Can somebody help me generalize the behavior of ! operator.

EDIT

Even more confusing stuff:

​alert( new String() == ""); //true
alert(!""); //true
alert(! new String()); //false

How? ​

Community
  • 1
  • 1
hrishikeshp19
  • 8,838
  • 26
  • 78
  • 141
  • 17
    Welcome to javascript. If you are coming from a world of strong typing you are walking on uncharted territory. – Darin Dimitrov May 22 '12 at 21:57
  • 1
    JavaScript will implicitly convert those types to a boolean. – helpermethod May 22 '12 at 22:03
  • 1
    somewhat in relation to this, you might be interesting in my question about the differences between null and undefined in js http://stackoverflow.com/questions/7000762/null-vs-undefined-and-their-behaviour-in-javascript – Endophage May 22 '12 at 22:28

5 Answers5

20

! does what you think: turns true to false and vice-versa. The weird behavior has to do with how Javascript can convert literally anything to true or false.
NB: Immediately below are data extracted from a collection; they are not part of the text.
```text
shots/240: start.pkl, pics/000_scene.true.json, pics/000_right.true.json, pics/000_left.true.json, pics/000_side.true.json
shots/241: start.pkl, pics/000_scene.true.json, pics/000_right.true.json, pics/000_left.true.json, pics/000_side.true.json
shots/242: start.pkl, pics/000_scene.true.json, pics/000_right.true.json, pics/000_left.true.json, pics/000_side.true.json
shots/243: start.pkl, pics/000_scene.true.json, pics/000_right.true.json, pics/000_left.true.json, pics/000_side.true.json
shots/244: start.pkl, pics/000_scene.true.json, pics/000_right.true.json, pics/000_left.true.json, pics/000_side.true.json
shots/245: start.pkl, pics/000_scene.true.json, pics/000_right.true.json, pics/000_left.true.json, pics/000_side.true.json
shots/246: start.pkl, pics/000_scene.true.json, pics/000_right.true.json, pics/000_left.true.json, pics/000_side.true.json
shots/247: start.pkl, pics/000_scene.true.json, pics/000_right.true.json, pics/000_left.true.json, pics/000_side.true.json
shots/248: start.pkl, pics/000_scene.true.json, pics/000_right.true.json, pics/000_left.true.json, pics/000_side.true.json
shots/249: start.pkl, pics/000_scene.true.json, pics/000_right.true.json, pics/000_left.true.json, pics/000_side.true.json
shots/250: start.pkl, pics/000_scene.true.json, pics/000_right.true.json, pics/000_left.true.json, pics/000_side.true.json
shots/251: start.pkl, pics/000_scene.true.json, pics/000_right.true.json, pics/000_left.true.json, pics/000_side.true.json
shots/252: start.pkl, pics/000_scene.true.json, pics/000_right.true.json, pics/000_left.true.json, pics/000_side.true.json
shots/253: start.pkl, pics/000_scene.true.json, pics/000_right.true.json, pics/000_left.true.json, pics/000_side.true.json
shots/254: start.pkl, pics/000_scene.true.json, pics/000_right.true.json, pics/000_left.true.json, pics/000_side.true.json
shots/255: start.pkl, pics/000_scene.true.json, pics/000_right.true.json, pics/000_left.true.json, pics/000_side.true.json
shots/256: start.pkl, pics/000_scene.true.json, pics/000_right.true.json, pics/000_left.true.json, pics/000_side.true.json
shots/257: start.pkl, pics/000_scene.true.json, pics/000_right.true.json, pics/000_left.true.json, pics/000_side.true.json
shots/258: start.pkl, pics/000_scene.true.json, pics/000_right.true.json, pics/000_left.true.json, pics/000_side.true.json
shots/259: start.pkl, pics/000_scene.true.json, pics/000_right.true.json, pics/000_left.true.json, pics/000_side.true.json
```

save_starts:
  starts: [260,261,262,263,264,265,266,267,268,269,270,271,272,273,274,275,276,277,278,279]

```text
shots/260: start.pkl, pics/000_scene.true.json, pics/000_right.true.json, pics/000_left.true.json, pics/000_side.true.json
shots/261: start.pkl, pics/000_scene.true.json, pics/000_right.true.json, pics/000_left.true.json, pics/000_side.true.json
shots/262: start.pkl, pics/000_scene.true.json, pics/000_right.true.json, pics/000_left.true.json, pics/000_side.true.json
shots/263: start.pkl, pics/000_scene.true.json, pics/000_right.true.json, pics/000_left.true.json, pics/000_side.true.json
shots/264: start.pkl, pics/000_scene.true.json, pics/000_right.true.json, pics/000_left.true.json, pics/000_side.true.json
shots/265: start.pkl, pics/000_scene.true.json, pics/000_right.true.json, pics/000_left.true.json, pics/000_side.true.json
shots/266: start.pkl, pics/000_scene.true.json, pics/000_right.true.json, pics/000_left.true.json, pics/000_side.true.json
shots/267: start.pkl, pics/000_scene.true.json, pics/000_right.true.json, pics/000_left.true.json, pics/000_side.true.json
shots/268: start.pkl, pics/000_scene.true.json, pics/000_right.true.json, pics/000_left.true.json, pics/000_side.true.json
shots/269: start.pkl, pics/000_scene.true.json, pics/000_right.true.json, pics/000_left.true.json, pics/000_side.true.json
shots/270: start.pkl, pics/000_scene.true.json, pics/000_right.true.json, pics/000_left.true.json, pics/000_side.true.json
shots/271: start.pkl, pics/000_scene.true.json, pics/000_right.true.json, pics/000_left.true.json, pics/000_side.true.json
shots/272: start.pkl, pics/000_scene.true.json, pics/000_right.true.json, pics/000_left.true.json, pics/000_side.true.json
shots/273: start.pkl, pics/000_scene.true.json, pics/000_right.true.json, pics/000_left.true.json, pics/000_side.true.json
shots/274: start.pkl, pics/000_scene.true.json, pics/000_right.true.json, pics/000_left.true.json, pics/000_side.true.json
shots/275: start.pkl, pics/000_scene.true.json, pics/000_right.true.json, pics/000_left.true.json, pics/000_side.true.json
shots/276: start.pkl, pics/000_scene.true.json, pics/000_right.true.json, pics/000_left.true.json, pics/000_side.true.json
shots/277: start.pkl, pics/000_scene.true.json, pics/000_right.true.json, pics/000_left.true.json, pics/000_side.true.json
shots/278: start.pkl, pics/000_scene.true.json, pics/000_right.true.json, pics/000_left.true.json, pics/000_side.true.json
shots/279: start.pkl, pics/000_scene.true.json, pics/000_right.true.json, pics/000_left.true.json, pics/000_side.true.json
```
http://11heavens.com/falsy-and-truthy-in-javascript

Like in C (only worse) all values can be promoted to true or false. The googlable terms you want are "truthy" and "falsy," or "truthiness" and "falsiness." Truthy means something converts to true, falsy means something converts to false. All values are truthy except null, undefined, 0, "", NaN, and... false

This link has more fun examples:

http://www.sitepoint.com/javascript-truthy-falsy/

And this site really likes doing pathological things with the funny behavior here:

http://wtfjs.com

Also note that == really tries hard to make things comparable whereas === just returns false if the things aren't comparable. Crockford in Javascript: The Good Parts recommends not using == entirely.

djechlin
  • 59,258
  • 35
  • 162
  • 290
  • thanks for the link...but that does not really answer my question...actually I wanted to ask how is ! operator defined in JavaScript. – hrishikeshp19 May 22 '12 at 22:02
  • 2
    Right, but you asked the wrong question. `!` does exactly what you think, it turns true to false and vice versa. The weird behavior you've seen has more to do with the weird truthiness of the things you're applying ! to. – djechlin May 22 '12 at 22:03
  • the comment was before answer was edited...new answer is much better :) along with other answers it was helpful. Thanks :) – hrishikeshp19 May 22 '12 at 22:07
  • http://wtfjs.com seems to be dead. I am now very curious about the examples that used to be there :) – Wilt Feb 02 '17 at 22:03
8

This is not so much a function of ! as a function of what is or is not true in javascript. If you are familiar with casting, the coercing of a variable to a specific type, then the following should be reasonably clear to you.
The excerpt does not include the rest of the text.